Before our discussions about individual Lovecraft stories begin, I thought I might try to “set the mood” by inviting all of you on a virtual tour. This past summer I gave some lectures at Brown University in Lovecraft’s hometown and chief inspiration: Providence, Rhode Island. After my Lovecraft presentation, I led students on a walking tour of Lovecraftian sites in the town, including places he lived/frequented and specific locations he used in his stories.
If you go here, you can take the tour virtually. In the description for each photo I’ve included an explanation of the site’s relevance and, in many cases, quotes and passages from Lovecraft about/inspired by the place. (Hint: If you choose the “slideshow” option, be sure to turn on the captions so you can read the descriptions.) I hope you enjoy! This will come full circle by our last week of discussions, when we will consider “The Haunter of the Dark,” one of Lovecraft’s most powerful tales of Providence.
There are a few other references that might also assist you in getting into the Lovecraftian mood:
* Eminent Lovecraft scholar S.T. Joshi has an excellent introductory essay, “H.P. Lovecraft,” here at The Modern Word’s Scriptorium.
* S.T. Joshi also gave a one-hour lecture at SUNY Cortland Memorial Library, available here, about H.P. Lovecraft.
*The Cthulhu Podcast is inspired by the writings of H.P. Lovecraft and his Cthulhu Mythos, and it features many great readings of Lovecraft’s work.
And here are some shorter, key reviews of Lovecraft and his legacy:
* “Master of Disgust” by Laura Miller at Salon.com
* “The Horror, the horror!” H.P. Lovecraft enters the American canon” by Michael Dirda in The Weekly Standard
* “The Horror! The Horror!” by Lloyd Rose in The Washington Post
* “The Myth Maker” by Michel Houellebecq in The Guardian
Hats off in particular to columnist Michael Dirda, who groks…

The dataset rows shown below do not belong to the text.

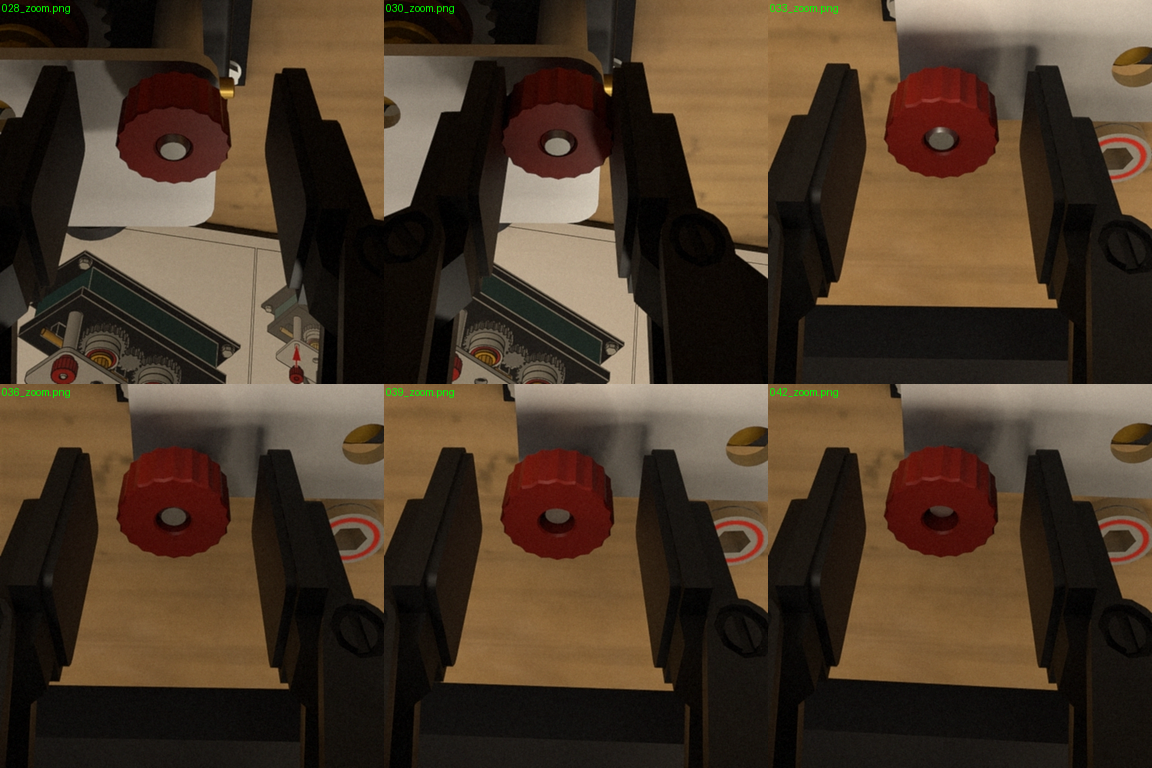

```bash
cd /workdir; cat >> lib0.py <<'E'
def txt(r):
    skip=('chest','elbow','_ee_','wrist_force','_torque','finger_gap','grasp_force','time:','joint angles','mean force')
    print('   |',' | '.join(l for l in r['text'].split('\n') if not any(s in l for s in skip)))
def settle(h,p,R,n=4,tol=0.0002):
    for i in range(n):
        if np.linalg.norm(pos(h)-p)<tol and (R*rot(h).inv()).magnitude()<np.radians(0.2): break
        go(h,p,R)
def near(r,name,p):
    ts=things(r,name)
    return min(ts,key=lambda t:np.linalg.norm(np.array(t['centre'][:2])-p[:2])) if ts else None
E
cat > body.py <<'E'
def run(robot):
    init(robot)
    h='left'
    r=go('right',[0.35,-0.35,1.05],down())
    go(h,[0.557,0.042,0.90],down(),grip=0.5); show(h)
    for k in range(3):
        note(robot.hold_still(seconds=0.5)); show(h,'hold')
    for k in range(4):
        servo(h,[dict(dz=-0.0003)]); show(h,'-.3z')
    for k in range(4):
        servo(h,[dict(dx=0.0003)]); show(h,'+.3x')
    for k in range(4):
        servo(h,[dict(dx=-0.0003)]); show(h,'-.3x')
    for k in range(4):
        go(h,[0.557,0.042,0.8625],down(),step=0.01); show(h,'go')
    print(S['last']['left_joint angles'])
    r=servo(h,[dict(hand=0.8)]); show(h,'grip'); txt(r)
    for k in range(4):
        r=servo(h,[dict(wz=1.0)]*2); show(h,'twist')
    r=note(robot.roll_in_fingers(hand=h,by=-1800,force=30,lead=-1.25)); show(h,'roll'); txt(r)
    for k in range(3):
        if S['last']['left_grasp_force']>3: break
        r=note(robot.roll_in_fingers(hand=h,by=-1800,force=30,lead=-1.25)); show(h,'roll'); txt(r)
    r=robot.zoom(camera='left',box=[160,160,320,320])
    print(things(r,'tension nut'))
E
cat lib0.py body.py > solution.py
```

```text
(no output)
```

As he was dying in 1937 at age forty-six, he may well have felt he had lived in vain. His stories–sixty or seventy works of various lengths and completeness–resided in scattered notebooks and throwaway pulp magazines, uncollected and unlikely to be remembered. But it now seems beyond dispute that H.P. Lovecraft is the most important American writer of weird fiction in the twentieth century–and one of the century’s most influential writers of any kind of fiction…. What matters is that he possesses the storyteller’s greatest gift, the one Nabokov called shamanstvo: the “enchanter quality.”
And let’s not forget this memorable quote:
“Lovecraft is a resonating wave. He’s rock and roll.”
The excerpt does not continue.